The fact that Christianity developed – that the sixteenth century, for instance, looked very different from the third, and that both looked very different from the twenty-first – can sometimes lead us to wonder what the essential core of Christianity is. As a result, some people decide to ignore history altogether and try to reconstruct “real Christianity” with nothing more than a Bible. But this approach misses a great deal. Christians of the past were no less concerned with being faithful to God than we are, and they sought to fit together all that the Scripture has to say about the mysteries of Christianity – the incarnation, the Trinity, predestination, and more – with all the intellectual power of their times. To ignore these insights is to attempt to reinvent the wheel, and to risk reinventing it badly.

The Heart of Christ

Thomas Goodwin

The sweetness of Thomas Goodwin’s 1651 book has become all the fuller with age. Instead of being driven to the edge of irrelevance by the busyness of the modern world, Goodwin’s exposition of God’s love for his people proves to be acutely applicable to our day. The first part of the book reveals how heaven amplifies Jesus’s love for his disciples, reminding readers that the God who extended grace to the bumbling Peter readily extends grace to you and me.
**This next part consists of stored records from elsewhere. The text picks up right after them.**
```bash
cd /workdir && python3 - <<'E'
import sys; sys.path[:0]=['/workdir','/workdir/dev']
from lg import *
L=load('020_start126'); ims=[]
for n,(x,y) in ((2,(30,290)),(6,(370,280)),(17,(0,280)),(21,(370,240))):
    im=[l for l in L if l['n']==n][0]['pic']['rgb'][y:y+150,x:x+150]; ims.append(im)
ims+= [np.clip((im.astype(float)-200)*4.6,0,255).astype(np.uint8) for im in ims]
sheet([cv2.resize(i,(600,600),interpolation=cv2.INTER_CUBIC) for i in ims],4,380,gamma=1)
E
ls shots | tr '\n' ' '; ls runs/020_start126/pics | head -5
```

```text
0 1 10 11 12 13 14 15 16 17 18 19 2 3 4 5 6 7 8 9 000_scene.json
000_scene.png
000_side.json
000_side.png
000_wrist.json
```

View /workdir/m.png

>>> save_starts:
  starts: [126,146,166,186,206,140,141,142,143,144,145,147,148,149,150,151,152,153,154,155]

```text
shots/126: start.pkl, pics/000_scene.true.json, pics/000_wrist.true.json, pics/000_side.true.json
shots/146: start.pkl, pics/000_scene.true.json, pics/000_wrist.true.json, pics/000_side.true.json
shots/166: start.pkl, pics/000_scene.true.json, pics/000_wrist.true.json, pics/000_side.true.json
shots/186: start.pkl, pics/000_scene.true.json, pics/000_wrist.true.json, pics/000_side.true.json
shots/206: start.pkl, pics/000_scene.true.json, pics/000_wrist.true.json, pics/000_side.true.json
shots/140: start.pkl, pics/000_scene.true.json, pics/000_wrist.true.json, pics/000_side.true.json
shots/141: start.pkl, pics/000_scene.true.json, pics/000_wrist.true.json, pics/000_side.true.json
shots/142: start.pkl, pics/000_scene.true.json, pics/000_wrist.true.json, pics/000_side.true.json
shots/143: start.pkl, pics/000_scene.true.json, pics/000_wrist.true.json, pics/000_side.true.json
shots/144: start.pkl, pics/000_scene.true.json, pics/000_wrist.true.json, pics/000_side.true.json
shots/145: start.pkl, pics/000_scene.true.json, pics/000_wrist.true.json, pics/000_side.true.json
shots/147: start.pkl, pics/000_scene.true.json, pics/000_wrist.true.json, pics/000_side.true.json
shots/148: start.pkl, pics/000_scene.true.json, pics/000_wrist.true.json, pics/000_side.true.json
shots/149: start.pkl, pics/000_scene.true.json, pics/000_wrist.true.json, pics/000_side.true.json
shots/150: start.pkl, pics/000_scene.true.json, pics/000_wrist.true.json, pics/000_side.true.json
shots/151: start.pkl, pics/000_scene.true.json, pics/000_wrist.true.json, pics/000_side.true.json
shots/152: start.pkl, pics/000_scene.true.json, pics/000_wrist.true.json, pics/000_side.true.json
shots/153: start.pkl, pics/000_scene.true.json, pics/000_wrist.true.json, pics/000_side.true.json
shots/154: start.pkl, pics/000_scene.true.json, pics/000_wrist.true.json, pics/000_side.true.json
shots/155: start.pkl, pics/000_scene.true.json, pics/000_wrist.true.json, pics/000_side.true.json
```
Goodwin notes, “now that he is in heaven, his heart remains as graciously inclined to sinners that come to him, as ever on earth (4).” In the second and third part of the book, Goodwin unpacks the heart of Hebrews 4:15 which declares the Jesus is a high priest who “was in all points tempted like us, yet without sin.” He also traces Christ’s love for his people throw the Trinity, amplifying the love of God exemplified through the mercy and grace of God.

Goodwin’s recounting of God’s love for his people proves a refreshing correction to the works righteousness that dominates much of the evangelical world. Though the author’s old English could prove a little cumbersome for some readers, Goodwin’s small book will prove to be a powerful dose of encouragement for souls worn down by sickness, relationship difficulties, and the pressures put upon them by well-meaning religious folks who think God’s love flows through choir practices, painting projects, and Wednesday morning Bible studies. We don’t need those things to earn Jesus’s love. Christ’s heart is always towards his people.


But then, some greatly distressed souls might question thus: Though he pities me, and is affected, yet my misery and sins being great will he take them in to the full, lay them to heart, to pity me according to the greatness of them? To me with this thought therefore, and to prevent even this objection about Christ’s pity the apostle sets him out by what was the duty of the high priest, who was his shadow; that he is one that ‘can have compassion according to the measure of every one’s distress’s…Thy misery can never exceed his mercy.